De la algarabía juvenil de la Junta Coordinadora Nacional, capaz de soñar que los lineamientos de “La contradicción fundamental”, su documento ideológico fundacional de los ‘60, eran aplicables a la nueva administración, al posibilismo fiscalista que comenzó a impregnar toda la gestión y endureció las facciones del presidente y aumentó el tamaño de sus ojeras.
Un año después, en medio de un alza del conflicto social, los silbidos eran la banda de sonido cotidiana de un gobierno, además de errático en sus decisiones, jaqueado por las corporaciones del país y del extranjero.
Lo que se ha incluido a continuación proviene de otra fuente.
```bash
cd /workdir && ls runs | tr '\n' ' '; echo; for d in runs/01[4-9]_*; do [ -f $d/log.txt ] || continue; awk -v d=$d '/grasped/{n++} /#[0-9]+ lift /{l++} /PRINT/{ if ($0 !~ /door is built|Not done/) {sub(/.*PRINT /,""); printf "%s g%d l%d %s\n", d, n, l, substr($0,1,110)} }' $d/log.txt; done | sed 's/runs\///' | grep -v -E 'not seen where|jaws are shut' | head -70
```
Pero todavía faltaba una instancia dramática, que volvería irremontable la estrategia oficial de pelear con Ronald Reagan en la Casa Blanca, con la Sociedad Rural y Clarin y, en simultáneo, querer aplicar un ajuste impopular para evitar otro Rodrigazo.
En estos días se cumplieron 35 años del levantamiento carapintada que comandó Aldo Rico, y concluyó con el tristemente célebre “la casa está en orden” frente a una Plaza de Mayo colmada, preludio a las leyes de impunidad que forzaron los sublevados con su asonada. Ese episodio -con sus secuelas ulteriores, entre ellas, las leyes de Obediencia Debida y Punto Final- marcó un quiebre por mucho tiempo irreversible. Como toda “pascua” o “pésaj” fue un pasaje, el de la ilusión a la frustración democrática.
Cinco meses después, el peronismo ganaba las elecciones en la provincia de Buenos Aires, la mitad del país, victoria cafierista que preparó el terreno para la llegada de un caudillo popular, riojano como el Chacho Peñaloza y que hablaba de “revolución” y “salariazo” y en contra del FMI. ¿Hace falta recordar que Carlos Menem traicionó todas sus promesas y se convirtió en garante del ajuste, del remate del patrimonio nacional y de la impunidad para los genocidas?
Si Alfonsín fue el pasaje de la esperanza a la frustración, Menem fue el triunfo con votos del cinismo. No el de 1989, sino el de 1995.
Tal vez, el regalo de CFK a Alberto no hable del FMI, ni del ajuste de Martín Guzmán comparándolo con el plan de Sourrouille, ni de la economía de guerra de hace tres décadas y de la guerra a los precios de ahora; ni quiera abonar ninguna metonimia ramplona entre la figura Alfonsín y el actual presidente con su gesto. Eso es lo más probable porque ella es más inteligente que sus habituales exégetas.
Tal vez, haya querido hablarle sin hablar, simplemente, del papel que cumple la ilusión en la vida política, y punto. Como siempre, seguido; porque esta es una historia sin punto final.